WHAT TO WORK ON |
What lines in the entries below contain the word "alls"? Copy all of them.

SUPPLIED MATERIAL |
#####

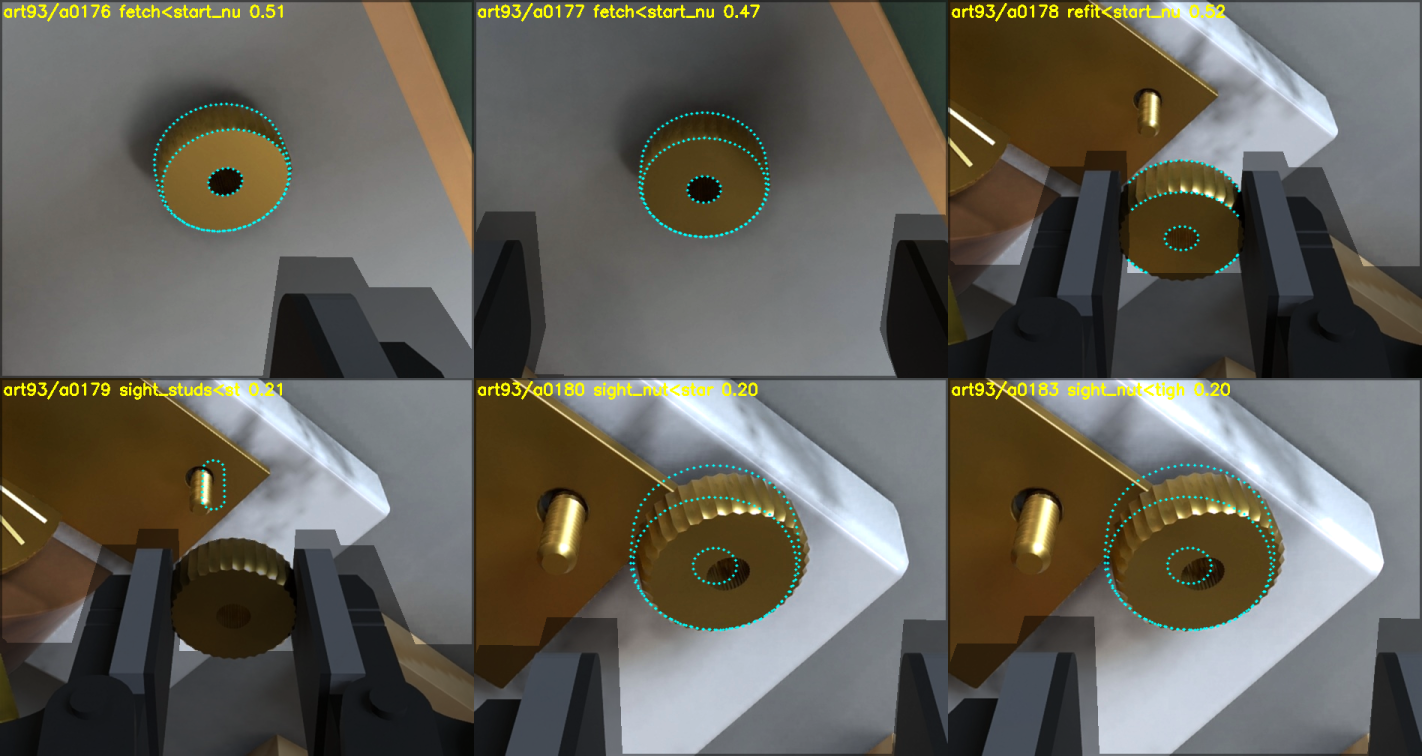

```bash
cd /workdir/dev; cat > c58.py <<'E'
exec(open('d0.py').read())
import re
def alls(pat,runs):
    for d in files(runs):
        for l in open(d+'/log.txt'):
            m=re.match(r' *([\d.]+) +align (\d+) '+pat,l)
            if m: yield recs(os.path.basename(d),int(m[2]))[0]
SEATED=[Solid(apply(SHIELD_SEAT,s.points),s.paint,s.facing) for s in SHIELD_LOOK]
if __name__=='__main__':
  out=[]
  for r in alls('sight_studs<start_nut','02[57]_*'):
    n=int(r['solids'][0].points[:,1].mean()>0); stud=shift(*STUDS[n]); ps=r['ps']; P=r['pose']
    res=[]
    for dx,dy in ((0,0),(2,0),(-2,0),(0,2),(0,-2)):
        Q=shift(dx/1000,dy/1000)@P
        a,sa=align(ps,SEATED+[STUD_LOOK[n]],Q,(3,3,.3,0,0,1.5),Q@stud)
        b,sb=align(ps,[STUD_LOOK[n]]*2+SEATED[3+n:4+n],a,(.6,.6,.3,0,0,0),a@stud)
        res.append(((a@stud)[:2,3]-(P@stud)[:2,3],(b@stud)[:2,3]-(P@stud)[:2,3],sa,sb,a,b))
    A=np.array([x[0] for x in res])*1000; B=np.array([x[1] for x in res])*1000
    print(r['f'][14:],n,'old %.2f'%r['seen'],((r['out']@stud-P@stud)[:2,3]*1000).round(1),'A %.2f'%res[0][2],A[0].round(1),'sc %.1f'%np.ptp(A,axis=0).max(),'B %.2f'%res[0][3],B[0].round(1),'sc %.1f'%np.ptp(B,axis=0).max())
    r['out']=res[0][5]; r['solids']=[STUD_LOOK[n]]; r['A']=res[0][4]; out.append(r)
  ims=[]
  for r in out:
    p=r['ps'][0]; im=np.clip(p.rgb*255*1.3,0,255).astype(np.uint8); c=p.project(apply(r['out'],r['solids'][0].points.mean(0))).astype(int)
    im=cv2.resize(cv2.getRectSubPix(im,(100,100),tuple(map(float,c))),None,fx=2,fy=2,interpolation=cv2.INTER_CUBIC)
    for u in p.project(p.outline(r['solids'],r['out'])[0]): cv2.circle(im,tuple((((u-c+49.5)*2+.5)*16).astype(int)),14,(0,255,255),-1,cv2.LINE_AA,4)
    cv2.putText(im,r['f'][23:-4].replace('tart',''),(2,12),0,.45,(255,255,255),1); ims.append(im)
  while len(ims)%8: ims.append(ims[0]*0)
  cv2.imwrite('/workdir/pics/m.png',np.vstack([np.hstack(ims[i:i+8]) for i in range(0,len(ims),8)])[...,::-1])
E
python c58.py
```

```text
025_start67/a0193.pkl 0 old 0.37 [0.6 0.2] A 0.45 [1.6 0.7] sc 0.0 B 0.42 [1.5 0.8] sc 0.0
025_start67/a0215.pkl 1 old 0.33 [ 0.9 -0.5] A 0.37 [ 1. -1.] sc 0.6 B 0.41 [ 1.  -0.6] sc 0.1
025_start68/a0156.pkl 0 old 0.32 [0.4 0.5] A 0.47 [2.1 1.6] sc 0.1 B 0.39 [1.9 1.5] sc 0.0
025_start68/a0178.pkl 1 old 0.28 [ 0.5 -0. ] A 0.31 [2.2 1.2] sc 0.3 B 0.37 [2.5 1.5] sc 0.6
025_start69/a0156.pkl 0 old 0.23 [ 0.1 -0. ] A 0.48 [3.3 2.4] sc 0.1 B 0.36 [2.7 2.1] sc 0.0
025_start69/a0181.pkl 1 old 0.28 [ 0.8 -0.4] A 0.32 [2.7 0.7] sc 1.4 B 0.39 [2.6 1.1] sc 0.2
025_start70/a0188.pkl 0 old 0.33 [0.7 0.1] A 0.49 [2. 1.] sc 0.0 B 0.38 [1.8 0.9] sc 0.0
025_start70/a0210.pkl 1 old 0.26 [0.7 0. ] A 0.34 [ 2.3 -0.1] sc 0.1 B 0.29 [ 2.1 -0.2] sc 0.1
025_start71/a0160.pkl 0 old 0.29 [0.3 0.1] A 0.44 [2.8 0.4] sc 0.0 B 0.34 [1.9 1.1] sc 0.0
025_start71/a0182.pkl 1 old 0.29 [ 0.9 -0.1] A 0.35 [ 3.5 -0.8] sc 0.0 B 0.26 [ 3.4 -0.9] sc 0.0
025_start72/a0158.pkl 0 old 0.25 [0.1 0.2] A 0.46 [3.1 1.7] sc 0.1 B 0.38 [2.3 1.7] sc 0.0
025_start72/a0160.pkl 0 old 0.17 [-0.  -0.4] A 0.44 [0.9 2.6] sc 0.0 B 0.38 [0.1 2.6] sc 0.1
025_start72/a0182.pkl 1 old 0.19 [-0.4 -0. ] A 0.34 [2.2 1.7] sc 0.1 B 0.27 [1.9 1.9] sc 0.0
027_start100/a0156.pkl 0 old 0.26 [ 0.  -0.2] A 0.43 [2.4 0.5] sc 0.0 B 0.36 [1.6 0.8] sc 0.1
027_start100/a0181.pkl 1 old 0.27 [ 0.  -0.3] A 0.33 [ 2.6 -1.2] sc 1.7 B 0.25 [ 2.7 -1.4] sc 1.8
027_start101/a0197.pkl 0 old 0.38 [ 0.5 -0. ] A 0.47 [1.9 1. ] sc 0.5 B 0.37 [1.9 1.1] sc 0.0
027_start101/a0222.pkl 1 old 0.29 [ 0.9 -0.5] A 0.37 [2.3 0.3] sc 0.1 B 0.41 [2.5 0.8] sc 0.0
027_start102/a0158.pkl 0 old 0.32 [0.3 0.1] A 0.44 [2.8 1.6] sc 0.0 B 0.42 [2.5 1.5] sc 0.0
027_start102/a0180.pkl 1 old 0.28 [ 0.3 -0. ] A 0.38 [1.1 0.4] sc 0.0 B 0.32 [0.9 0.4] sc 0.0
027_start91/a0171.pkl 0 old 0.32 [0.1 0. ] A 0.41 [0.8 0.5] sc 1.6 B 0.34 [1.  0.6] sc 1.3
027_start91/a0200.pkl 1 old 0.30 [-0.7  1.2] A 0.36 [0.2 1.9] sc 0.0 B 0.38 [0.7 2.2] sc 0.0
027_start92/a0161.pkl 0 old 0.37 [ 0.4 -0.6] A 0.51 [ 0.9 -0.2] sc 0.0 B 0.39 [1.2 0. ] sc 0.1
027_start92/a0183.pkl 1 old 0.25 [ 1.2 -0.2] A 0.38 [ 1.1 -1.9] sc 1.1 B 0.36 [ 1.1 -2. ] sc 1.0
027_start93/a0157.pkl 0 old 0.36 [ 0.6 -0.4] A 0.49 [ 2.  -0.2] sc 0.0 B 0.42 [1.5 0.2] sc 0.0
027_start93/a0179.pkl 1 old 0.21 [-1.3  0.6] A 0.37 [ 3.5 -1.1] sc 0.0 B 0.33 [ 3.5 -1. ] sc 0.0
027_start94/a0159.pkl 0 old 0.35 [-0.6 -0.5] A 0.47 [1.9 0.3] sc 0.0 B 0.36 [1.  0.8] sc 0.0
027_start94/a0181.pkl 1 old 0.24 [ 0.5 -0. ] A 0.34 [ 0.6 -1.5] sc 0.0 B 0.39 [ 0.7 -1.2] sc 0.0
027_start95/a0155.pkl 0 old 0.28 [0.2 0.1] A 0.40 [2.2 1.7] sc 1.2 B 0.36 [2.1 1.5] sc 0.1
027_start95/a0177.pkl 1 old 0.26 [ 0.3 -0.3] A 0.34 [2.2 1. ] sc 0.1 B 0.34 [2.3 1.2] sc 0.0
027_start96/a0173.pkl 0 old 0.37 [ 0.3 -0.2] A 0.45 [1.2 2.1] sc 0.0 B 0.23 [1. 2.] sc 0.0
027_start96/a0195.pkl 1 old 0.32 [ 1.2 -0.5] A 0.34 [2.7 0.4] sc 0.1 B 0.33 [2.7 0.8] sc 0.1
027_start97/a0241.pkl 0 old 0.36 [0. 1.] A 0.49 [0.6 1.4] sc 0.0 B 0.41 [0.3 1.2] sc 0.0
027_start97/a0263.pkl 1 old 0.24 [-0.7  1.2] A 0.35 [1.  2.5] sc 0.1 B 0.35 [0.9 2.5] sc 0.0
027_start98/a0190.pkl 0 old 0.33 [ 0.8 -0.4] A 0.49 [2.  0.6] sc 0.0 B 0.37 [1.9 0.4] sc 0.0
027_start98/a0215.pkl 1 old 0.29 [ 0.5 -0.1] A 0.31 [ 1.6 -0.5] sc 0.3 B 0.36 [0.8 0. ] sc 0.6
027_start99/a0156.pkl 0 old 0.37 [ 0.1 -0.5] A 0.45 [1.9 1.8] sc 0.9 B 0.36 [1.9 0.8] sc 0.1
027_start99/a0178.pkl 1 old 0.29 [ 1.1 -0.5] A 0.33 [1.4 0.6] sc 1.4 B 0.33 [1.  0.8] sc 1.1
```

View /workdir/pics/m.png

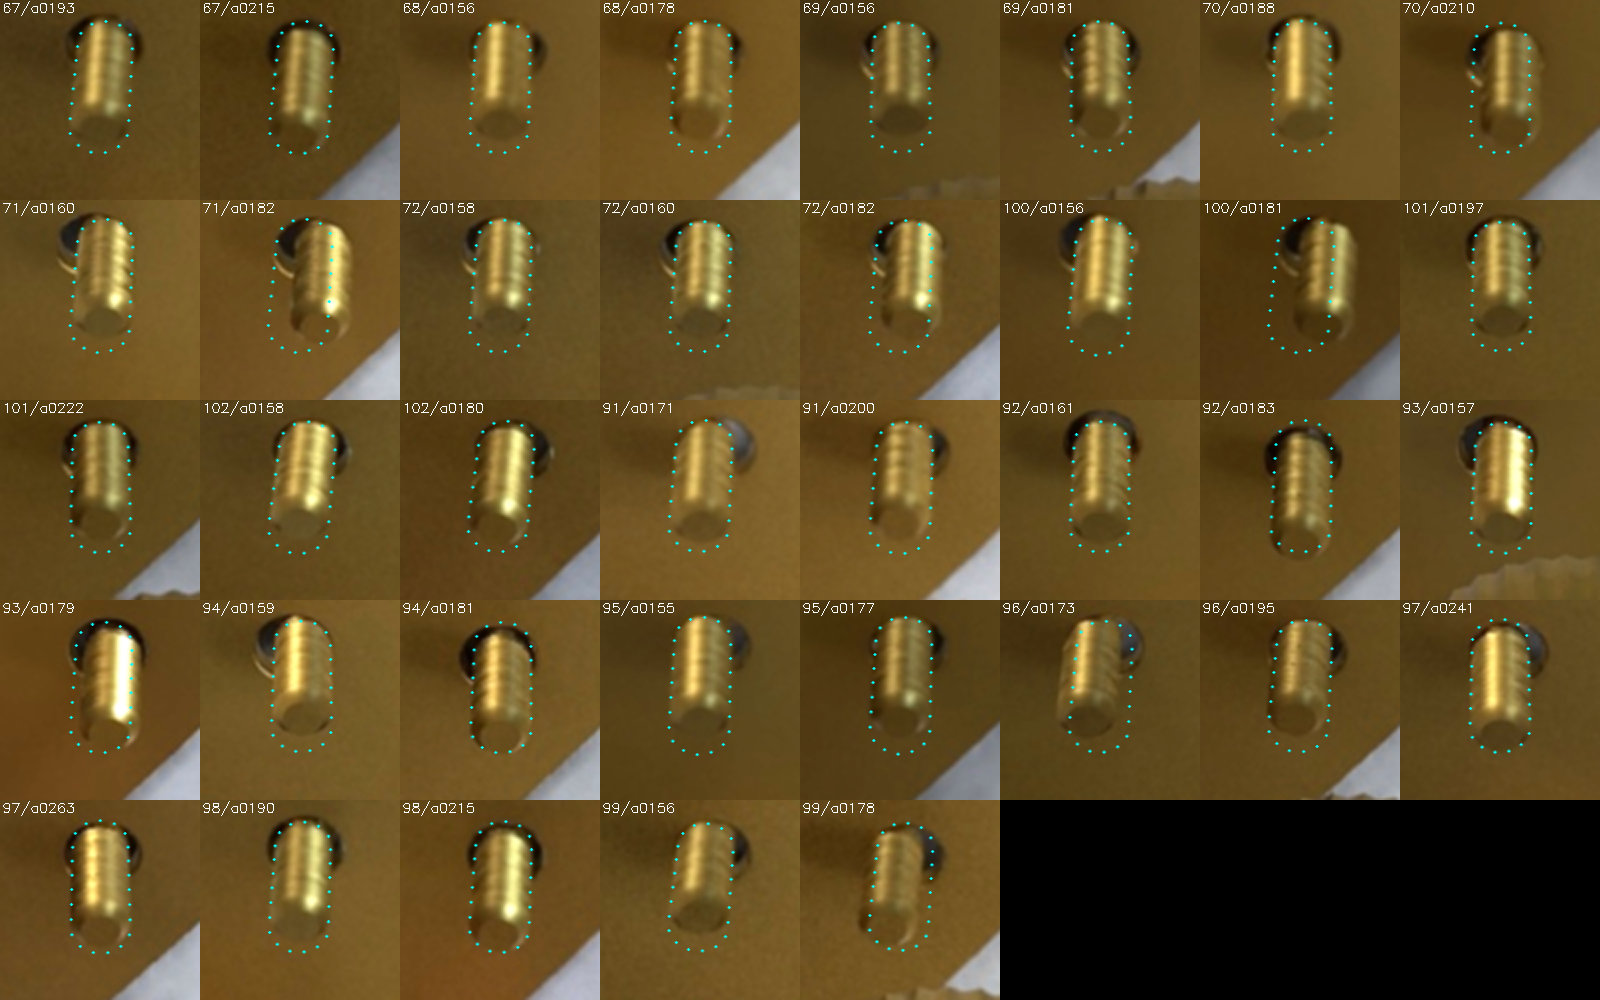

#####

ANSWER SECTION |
def alls(pat,runs):
  for r in alls('sight_studs<start_nut','02[57]_*'):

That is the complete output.